Unlike big banks, his clients “really don’t want three lawyers working on the project or a 20-page memo complete with footnotes,” he says. “What they want is an answer, so you have to know the business.”
“You’ve got to be a real adviser to them,” he says. “That’s how you build a relationship. I give them the bad news and the good news.”
Moeling, 73, had to give banks a lot of bad news after the 2008 financial crisis until about 2013—the toughest time he’s seen for banks. “Clearly there were some banks that had horribly overreached,” he says. “Some really good people got hurt badly. A lot of them were determined to see it out and fought their way through.”
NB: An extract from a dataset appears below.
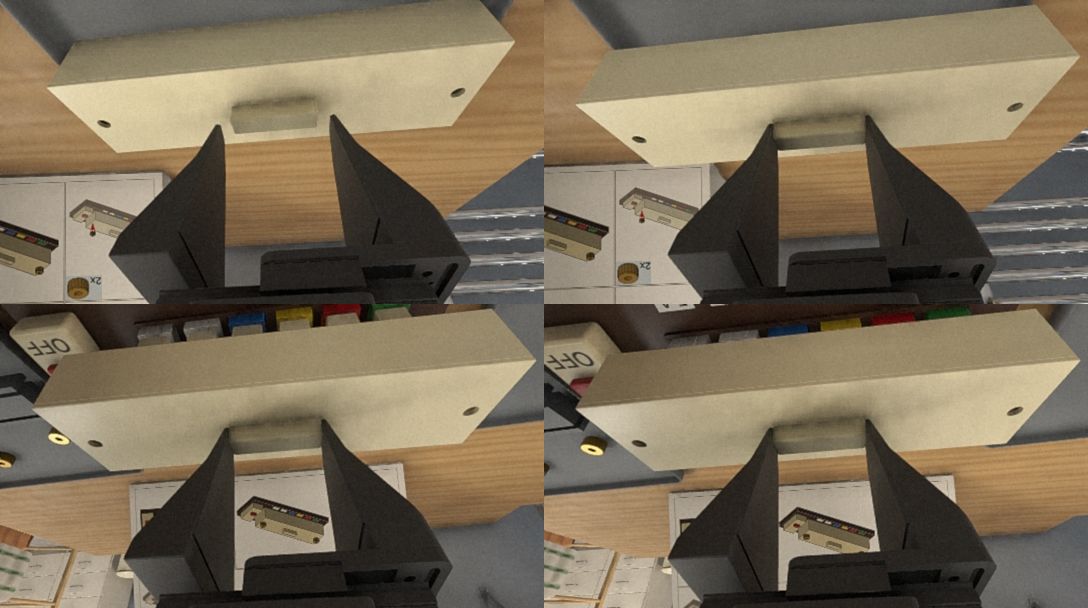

Long-standing relationships define Moeling’s career. He joined Powell Goldstein in 1968 after law school at Duke University and stayed after Bryan Cave acquired the firm in 2009. He’s worked with his partners Katherine Knudson and Jim McAlpin more than 30 years.
Moeling gravitated toward banking law after working on matters for Citizens & Southern National Bank in Atlanta. He landed his first community bank client, People’s Bank in Perry, during the early 1970s, which is still a client.
“There is not a better client base in the world,” he says, so he built a practice around them. “They’re good people—overwhelmingly honest and well-meaning. They are a pleasure to represent.”
These days, Moeling spends a lot of time mentoring younger lawyers in his group. “As long as they have questions and like to come visit and ask my advice on things, I’ll be there.”